Las tradiciones más vivas

Desde Thurgau al cantón de Appenzell solo hay un paso, y merece la pena visitarlo para descubrir la región suiza donde las tradiciones autóctonas se mantienen con más autenticidad. Estamos en una región de 172 kilómetros cuadrados, con idéntica población entre hombres y vacas, unos 16.000, en la que se vive de la ganadería. En cualquiera de las fiestas típicas de este cantón es posible ver a sus habitantes bailando y entonando el canto yodel, fumando sus pipas curvilíneas o jugando una partida de naipes. Pero si la visita coincide con la llegada del buen tiempo, no hay que perderse el ascenso del ganado a las cumbres (alpaufzug) o el posterior descenso a los valles (alpabzug). El primero se desarrolla con la llegada de la primavera y el segundo empieza cuando el verano languidece. Los campesinos se visten con sus pantalones de gala, de color amarillo o negro, camisa blanca, chaleco rojo tradicional (broschttuäch), sombrero engalanado de flores, cinturón, tirantes con adornos de metal y un gran pendiente con forma de cuchara. Solo un detalle más: antes de iniciar la fiesta toman un suculento desayuno en alguna de sus queserías alpinas con leche recién ordeñada, fenz (leche, mantequilla, huevos y cereales) y queso.

En el largo desfile, el pastor jefe se coloca al final de la fila y sus compañeros protegen los flancos. Siempre le acompaña su fiel perro de montaña, que se encarga de que ninguno de los animales se aparte del sendero.

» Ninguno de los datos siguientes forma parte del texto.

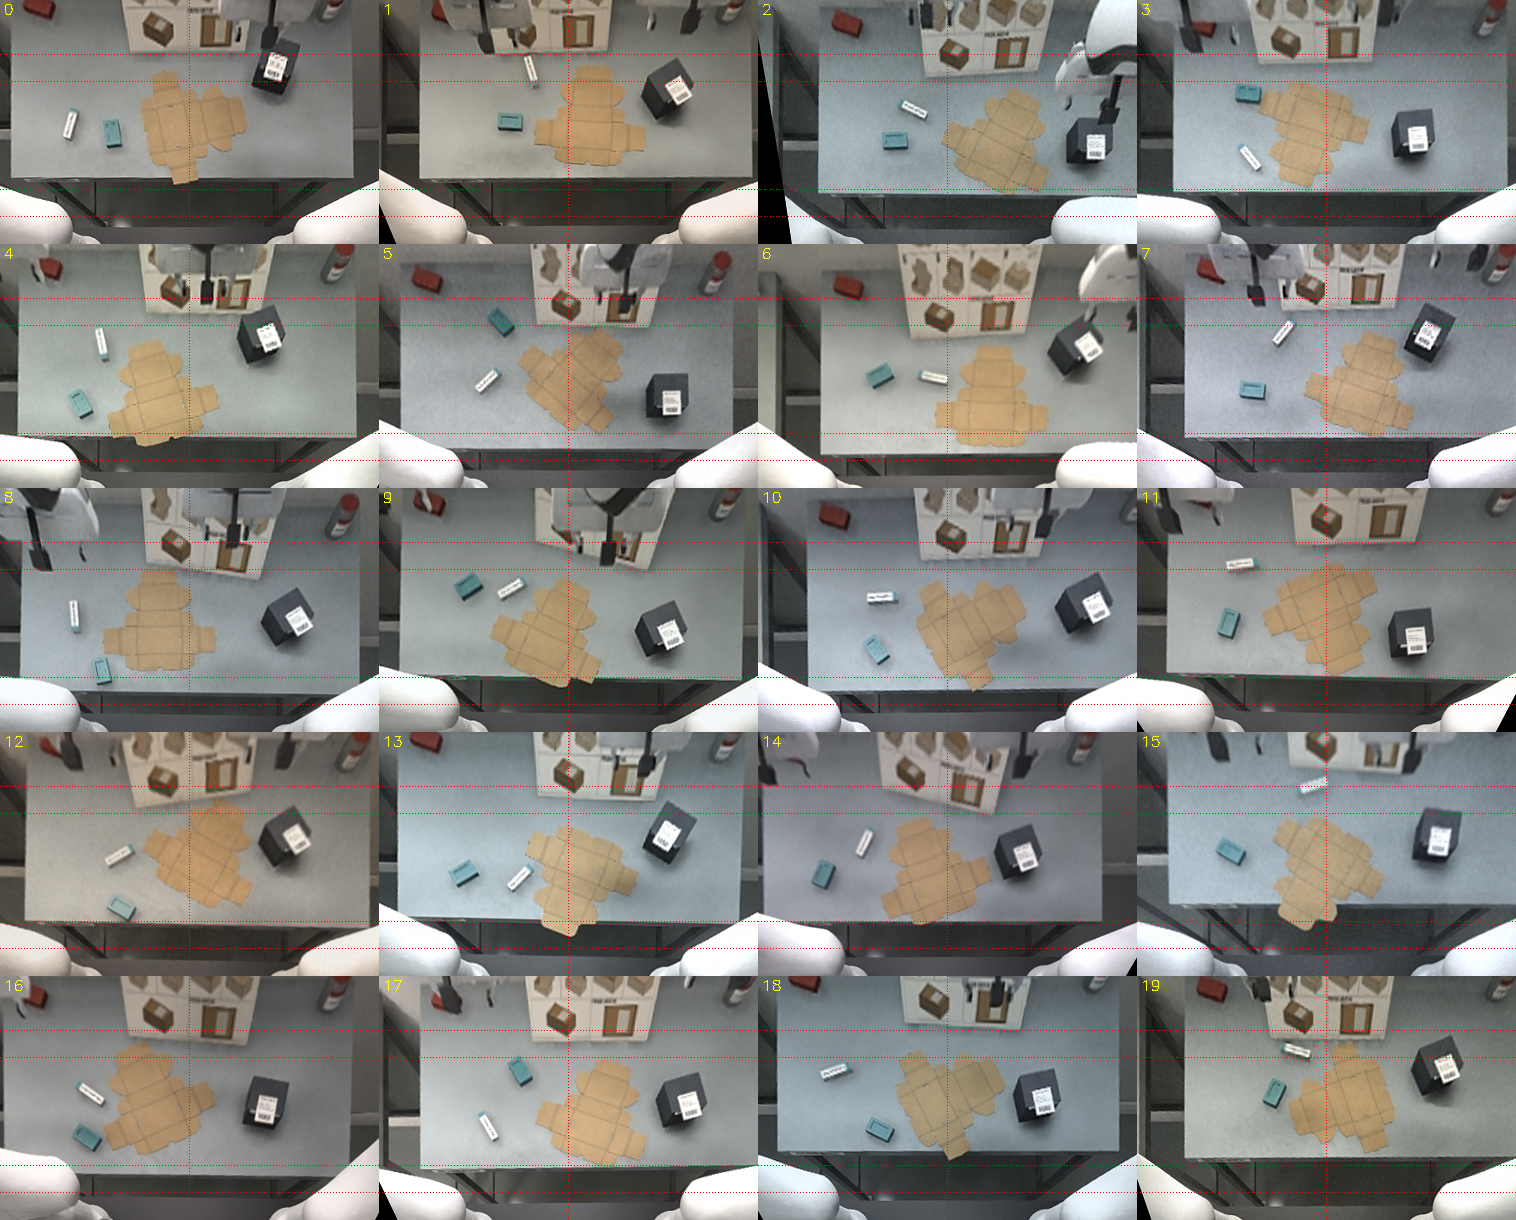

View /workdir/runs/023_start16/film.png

Por delante marchan los gansos, las cabras típicas de Appenzell (una raza sin cuernos), los niños con sus atuendos tradicionales, el resto de las vacas de leche, novillos y un carro de dos ejes tirado por un caballo que los campesinos llaman Ledi. Pasadas tres horas, el grupo alcanza Appenzell, la capital de este aislado cantón con sus casas y fachadas pintadas de manera espectacular por Johannes Hugentobler a principios del siglo XX. El pueblo y los visitantes los reciben con vítores, aplausos y cánticos improvisados que emocionan a los vecinos de más edad. Por la tarde se cumplirá otra tradición popular desde el siglo XV: desde la cima de una de las montañas alpinas se escuchará el sonido del betruf, una plegaria vespertina, normalmente la oración del Ave María, que lanza un pastor al vacío con un instrumento de madera. Es una muestra más del sentido religioso que defienden a ultranza los habitantes del cantón de Appenzell.